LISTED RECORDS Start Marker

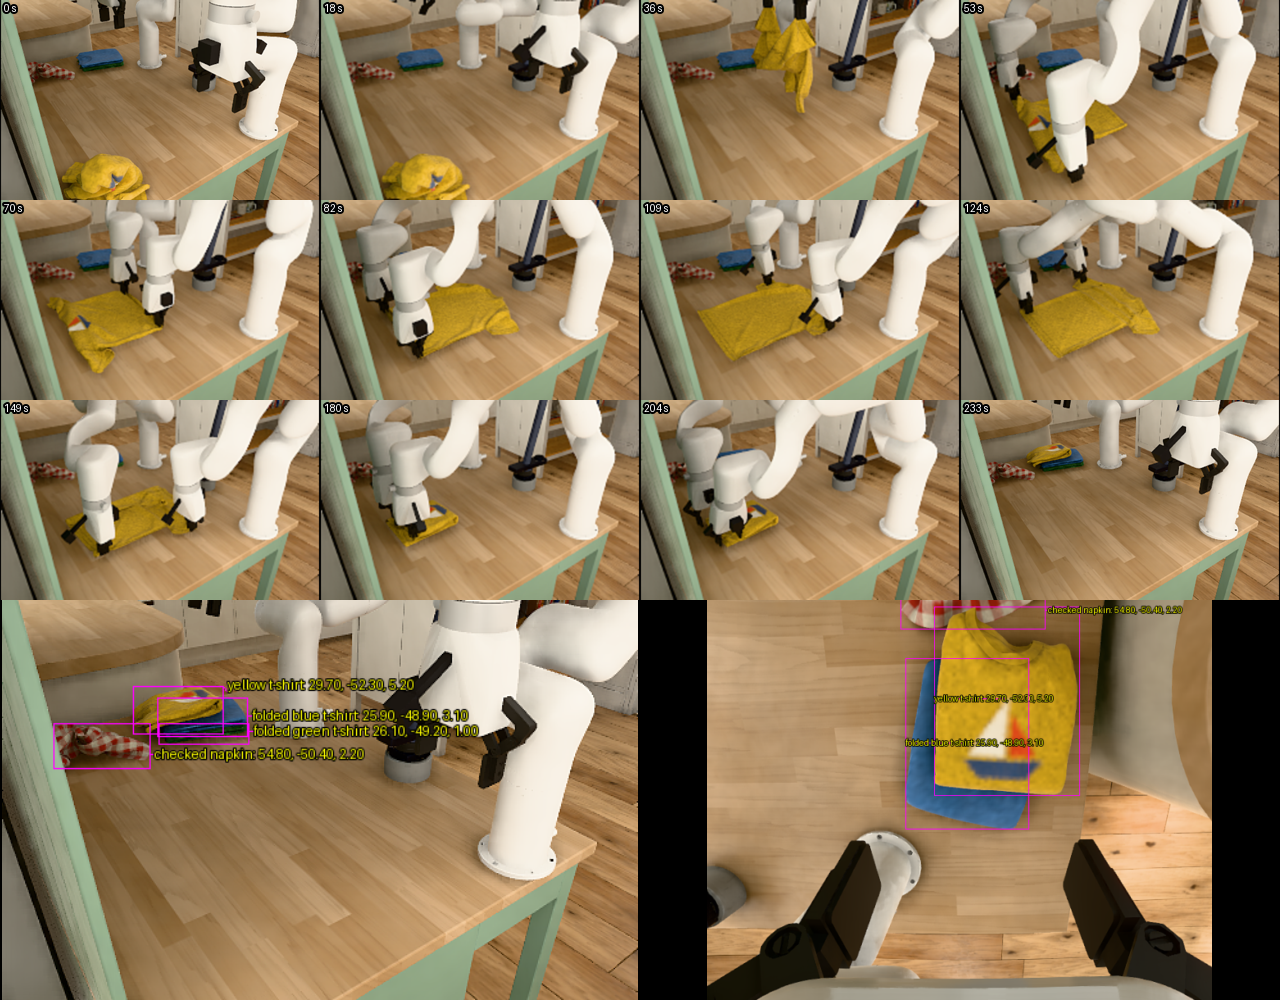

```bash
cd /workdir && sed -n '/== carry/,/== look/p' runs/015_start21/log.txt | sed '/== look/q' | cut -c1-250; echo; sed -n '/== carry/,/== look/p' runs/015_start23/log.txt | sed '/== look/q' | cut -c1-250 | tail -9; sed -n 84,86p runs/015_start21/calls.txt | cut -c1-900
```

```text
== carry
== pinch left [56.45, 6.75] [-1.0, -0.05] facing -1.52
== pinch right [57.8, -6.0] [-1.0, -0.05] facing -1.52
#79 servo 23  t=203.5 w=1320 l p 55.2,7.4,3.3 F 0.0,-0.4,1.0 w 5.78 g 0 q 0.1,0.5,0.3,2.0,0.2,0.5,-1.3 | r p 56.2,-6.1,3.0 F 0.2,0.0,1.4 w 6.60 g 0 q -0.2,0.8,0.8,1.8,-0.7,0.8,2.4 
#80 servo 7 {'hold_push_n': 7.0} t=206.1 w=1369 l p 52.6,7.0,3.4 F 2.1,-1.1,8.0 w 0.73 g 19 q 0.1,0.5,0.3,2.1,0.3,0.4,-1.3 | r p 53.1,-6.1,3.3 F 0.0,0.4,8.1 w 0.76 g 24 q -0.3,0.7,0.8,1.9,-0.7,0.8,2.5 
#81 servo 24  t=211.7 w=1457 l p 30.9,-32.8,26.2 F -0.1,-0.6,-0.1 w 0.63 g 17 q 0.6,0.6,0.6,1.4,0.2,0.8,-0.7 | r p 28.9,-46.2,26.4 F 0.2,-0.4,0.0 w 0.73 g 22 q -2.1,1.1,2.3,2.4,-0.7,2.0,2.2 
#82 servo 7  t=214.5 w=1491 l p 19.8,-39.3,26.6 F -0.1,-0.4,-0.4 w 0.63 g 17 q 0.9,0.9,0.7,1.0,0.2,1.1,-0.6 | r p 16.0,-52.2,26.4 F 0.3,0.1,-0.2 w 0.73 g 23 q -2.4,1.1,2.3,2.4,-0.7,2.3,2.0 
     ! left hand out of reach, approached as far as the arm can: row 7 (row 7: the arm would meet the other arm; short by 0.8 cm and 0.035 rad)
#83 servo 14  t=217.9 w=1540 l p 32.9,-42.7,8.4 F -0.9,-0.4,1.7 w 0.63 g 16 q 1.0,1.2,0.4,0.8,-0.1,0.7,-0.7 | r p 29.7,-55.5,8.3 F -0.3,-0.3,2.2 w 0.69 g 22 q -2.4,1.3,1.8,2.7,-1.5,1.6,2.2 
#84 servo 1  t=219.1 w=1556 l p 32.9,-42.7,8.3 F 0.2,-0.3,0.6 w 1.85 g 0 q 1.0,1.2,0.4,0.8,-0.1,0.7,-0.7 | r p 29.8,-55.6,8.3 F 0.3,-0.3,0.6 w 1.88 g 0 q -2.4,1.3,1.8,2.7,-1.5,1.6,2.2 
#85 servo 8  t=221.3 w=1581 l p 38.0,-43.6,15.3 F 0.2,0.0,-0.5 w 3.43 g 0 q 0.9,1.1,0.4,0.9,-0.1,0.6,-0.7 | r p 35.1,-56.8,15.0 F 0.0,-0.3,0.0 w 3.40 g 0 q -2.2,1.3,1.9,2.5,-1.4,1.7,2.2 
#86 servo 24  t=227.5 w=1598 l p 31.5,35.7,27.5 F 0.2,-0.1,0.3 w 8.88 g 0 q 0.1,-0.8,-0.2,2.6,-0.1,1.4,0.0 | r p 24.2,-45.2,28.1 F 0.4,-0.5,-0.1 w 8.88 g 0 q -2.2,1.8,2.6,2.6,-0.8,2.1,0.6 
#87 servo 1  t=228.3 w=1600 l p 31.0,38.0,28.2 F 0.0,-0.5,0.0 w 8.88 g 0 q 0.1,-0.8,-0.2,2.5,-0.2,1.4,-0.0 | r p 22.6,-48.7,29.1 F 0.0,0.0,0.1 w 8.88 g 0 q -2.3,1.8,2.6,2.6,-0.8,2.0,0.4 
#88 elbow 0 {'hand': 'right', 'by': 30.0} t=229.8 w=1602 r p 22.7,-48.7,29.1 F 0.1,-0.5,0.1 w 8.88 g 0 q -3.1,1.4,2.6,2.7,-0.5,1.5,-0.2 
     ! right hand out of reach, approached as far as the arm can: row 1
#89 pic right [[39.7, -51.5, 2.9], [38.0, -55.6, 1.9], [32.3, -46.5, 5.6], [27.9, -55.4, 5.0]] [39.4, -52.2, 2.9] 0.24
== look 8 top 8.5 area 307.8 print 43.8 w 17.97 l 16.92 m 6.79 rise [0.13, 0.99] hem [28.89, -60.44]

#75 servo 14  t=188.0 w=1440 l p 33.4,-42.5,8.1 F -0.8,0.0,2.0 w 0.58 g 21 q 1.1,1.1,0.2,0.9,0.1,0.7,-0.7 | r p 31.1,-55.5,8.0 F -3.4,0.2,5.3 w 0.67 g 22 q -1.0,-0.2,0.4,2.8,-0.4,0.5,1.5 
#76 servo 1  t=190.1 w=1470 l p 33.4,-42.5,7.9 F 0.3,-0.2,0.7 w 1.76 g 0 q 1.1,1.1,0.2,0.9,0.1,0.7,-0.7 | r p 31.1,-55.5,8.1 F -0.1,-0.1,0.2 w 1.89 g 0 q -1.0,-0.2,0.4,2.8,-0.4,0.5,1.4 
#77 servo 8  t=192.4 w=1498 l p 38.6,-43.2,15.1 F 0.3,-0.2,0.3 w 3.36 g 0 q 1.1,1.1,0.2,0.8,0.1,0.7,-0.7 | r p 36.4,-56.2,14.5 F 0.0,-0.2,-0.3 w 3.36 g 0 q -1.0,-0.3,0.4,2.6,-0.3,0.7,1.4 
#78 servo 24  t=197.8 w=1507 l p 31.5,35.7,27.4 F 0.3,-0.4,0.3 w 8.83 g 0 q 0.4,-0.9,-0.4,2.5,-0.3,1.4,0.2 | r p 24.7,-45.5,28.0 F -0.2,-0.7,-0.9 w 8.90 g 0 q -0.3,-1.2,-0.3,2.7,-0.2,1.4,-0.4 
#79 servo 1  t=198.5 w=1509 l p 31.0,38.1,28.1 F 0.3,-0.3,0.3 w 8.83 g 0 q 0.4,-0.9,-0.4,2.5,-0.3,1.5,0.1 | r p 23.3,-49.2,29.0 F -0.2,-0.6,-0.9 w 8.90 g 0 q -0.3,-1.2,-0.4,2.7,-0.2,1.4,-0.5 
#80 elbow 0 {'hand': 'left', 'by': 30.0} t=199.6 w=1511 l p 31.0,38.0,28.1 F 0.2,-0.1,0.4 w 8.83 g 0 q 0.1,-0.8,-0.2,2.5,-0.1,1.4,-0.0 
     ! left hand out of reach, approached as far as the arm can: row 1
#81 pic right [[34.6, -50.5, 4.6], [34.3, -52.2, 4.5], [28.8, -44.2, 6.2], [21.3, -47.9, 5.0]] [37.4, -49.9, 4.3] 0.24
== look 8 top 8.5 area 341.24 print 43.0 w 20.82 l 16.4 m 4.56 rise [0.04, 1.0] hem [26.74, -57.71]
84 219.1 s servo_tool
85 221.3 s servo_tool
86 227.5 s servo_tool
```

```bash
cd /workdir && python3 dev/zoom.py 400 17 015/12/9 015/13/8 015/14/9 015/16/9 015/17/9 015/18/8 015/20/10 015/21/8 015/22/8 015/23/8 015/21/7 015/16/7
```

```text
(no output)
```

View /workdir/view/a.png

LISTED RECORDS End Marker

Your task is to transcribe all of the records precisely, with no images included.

```bash
cd /workdir && sed -n '/== carry/,/== look/p' runs/015_start21/log.txt | sed '/== look/q' | cut -c1-250; echo; sed -n '/== carry/,/== look/p' runs/015_start23/log.txt | sed '/== look/q' | cut -c1-250 | tail -9; sed -n 84,86p runs/015_start21/calls.txt | cut -c1-900
```

```text
== carry
== pinch left [56.45, 6.75] [-1.0, -0.05] facing -1.52
== pinch right [57.8, -6.0] [-1.0, -0.05] facing -1.52
#79 servo 23  t=203.5 w=1320 l p 55.2,7.4,3.3 F 0.0,-0.4,1.0 w 5.78 g 0 q 0.1,0.5,0.3,2.0,0.2,0.5,-1.3 | r p 56.2,-6.1,3.0 F 0.2,0.0,1.4 w 6.60 g 0 q -0.2,0.8,0.8,1.8,-0.7,0.8,2.4 
#80 servo 7 {'hold_push_n': 7.0} t=206.1 w=1369 l p 52.6,7.0,3.4 F 2.1,-1.1,8.0 w 0.73 g 19 q 0.1,0.5,0.3,2.1,0.3,0.4,-1.3 | r p 53.1,-6.1,3.3 F 0.0,0.4,8.1 w 0.76 g 24 q -0.3,0.7,0.8,1.9,-0.7,0.8,2.5 
#81 servo 24  t=211.7 w=1457 l p 30.9,-32.8,26.2 F -0.1,-0.6,-0.1 w 0.63 g 17 q 0.6,0.6,0.6,1.4,0.2,0.8,-0.7 | r p 28.9,-46.2,26.4 F 0.2,-0.4,0.0 w 0.73 g 22 q -2.1,1.1,2.3,2.4,-0.7,2.0,2.2 
#82 servo 7  t=214.5 w=1491 l p 19.8,-39.3,26.6 F -0.1,-0.4,-0.4 w 0.63 g 17 q 0.9,0.9,0.7,1.0,0.2,1.1,-0.6 | r p 16.0,-52.2,26.4 F 0.3,0.1,-0.2 w 0.73 g 23 q -2.4,1.1,2.3,2.4,-0.7,2.3,2.0 
     ! left hand out of reach, approached as far as the arm can: row 7 (row 7: the arm would meet the other arm; short by 0.8 cm and 0.035 rad)
#83 servo 14  t=217.9 w=1540 l p 32.9,-42.7,8.4 F -0.9,-0.4,1.7 w 0.63 g 16 q 1.0,1.2,0.4,0.8,-0.1,0.7,-0.7 | r p 29.7,-55.5,8.3 F -0.3,-0.3,2.2 w 0.69 g 22 q -2.4,1.3,1.8,2.7,-1.5,1.6,2.2 
#84 servo 1  t=219.1 w=1556 l p 32.9,-42.7,8.3 F 0.2,-0.3,0.6 w 1.85 g 0 q 1.0,1.2,0.4,0.8,-0.1,0.7,-0.7 | r p 29.8,-55.6,8.3 F 0.3,-0.3,0.6 w 1.88 g 0 q -2.4,1.3,1.8,2.7,-1.5,1.6,2.2 
#85 servo 8  t=221.3 w=1581 l p 38.0,-43.6,15.3 F 0.2,0.0,-0.5 w 3.43 g 0 q 0.9,1.1,0.4,0.9,-0.1,0.6,-0.7 | r p 35.1,-56.8,15.0 F 0.0,-0.3,0.0 w 3.40 g 0 q -2.2,1.3,1.9,2.5,-1.4,1.7,2.2 
#86 servo 24  t=227.5 w=1598 l p 31.5,35.7,27.5 F 0.2,-0.1,0.3 w 8.88 g 0 q 0.1,-0.8,-0.2,2.6,-0.1,1.4,0.0 | r p 24.2,-45.2,28.1 F 0.4,-0.5,-0.1 w 8.88 g 0 q -2.2,1.8,2.6,2.6,-0.8,2.1,0.6 
#87 servo 1  t=228.3 w=1600 l p 31.0,38.0,28.2 F 0.0,-0.5,0.0 w 8.88 g 0 q 0.1,-0.8,-0.2,2.5,-0.2,1.4,-0.0 | r p 22.6,-48.7,29.1 F 0.0,0.0,0.1 w 8.88 g 0 q -2.3,1.8,2.6,2.6,-0.8,2.0,0.4 
#88 elbow 0 {'hand': 'right', 'by': 30.0} t=229.8 w=1602 r p 22.7,-48.7,29.1 F 0.1,-0.5,0.1 w 8.88 g 0 q -3.1,1.4,2.6,2.7,-0.5,1.5,-0.2 
     ! right hand out of reach, approached as far as the arm can: row 1
#89 pic right [[39.7, -51.5, 2.9], [38.0, -55.6, 1.9], [32.3, -46.5, 5.6], [27.9, -55.4, 5.0]] [39.4, -52.2, 2.9] 0.24
== look 8 top 8.5 area 307.8 print 43.8 w 17.97 l 16.92 m 6.79 rise [0.13, 0.99] hem [28.89, -60.44]

#75 servo 14  t=188.0 w=1440 l p 33.4,-42.5,8.1 F -0.8,0.0,2.0 w 0.58 g 21 q 1.1,1.1,0.2,0.9,0.1,0.7,-0.7 | r p 31.1,-55.5,8.0 F -3.4,0.2,5.3 w 0.67 g 22 q -1.0,-0.2,0.4,2.8,-0.4,0.5,1.5 
#76 servo 1  t=190.1 w=1470 l p 33.4,-42.5,7.9 F 0.3,-0.2,0.7 w 1.76 g 0 q 1.1,1.1,0.2,0.9,0.1,0.7,-0.7 | r p 31.1,-55.5,8.1 F -0.1,-0.1,0.2 w 1.89 g 0 q -1.0,-0.2,0.4,2.8,-0.4,0.5,1.4 
#77 servo 8  t=192.4 w=1498 l p 38.6,-43.2,15.1 F 0.3,-0.2,0.3 w 3.36 g 0 q 1.1,1.1,0.2,0.8,0.1,0.7,-0.7 | r p 36.4,-56.2,14.5 F 0.0,-0.2,-0.3 w 3.36 g 0 q -1.0,-0.3,0.4,2.6,-0.3,0.7,1.4 
#78 servo 24  t=197.8 w=1507 l p 31.5,35.7,27.4 F 0.3,-0.4,0.3 w 8.83 g 0 q 0.4,-0.9,-0.4,2.5,-0.3,1.4,0.2 | r p 24.7,-45.5,28.0 F -0.2,-0.7,-0.9 w 8.90 g 0 q -0.3,-1.2,-0.3,2.7,-0.2,1.4,-0.4 
#79 servo 1  t=198.5 w=1509 l p 31.0,38.1,28.1 F 0.3,-0.3,0.3 w 8.83 g 0 q 0.4,-0.9,-0.4,2.5,-0.3,1.5,0.1 | r p 23.3,-49.2,29.0 F -0.2,-0.6,-0.9 w 8.90 g 0 q -0.3,-1.2,-0.4,2.7,-0.2,1.4,-0.5 
#80 elbow 0 {'hand': 'left', 'by': 30.0} t=199.6 w=1511 l p 31.0,38.0,28.1 F 0.2,-0.1,0.4 w 8.83 g 0 q 0.1,-0.8,-0.2,2.5,-0.1,1.4,-0.0 
     ! left hand out of reach, approached as far as the arm can: row 1
#81 pic right [[34.6, -50.5, 4.6], [34.3, -52.2, 4.5], [28.8, -44.2, 6.2], [21.3, -47.9, 5.0]] [37.4, -49.9, 4.3] 0.24
== look 8 top 8.5 area 341.24 print 43.0 w 20.82 l 16.4 m 4.56 rise [0.04, 1.0] hem [26.74, -57.71]
84 219.1 s servo_tool
85 221.3 s servo_tool
86 227.5 s servo_tool
```

```bash
cd /workdir && python3 dev/zoom.py 400 17 015/12/9 015/13/8 015/14/9 015/16/9 015/17/9 015/18/8 015/20/10 015/21/8 015/22/8 015/23/8 015/21/7 015/16/7
```

```text
(no output)
```

View /workdir/view/a.png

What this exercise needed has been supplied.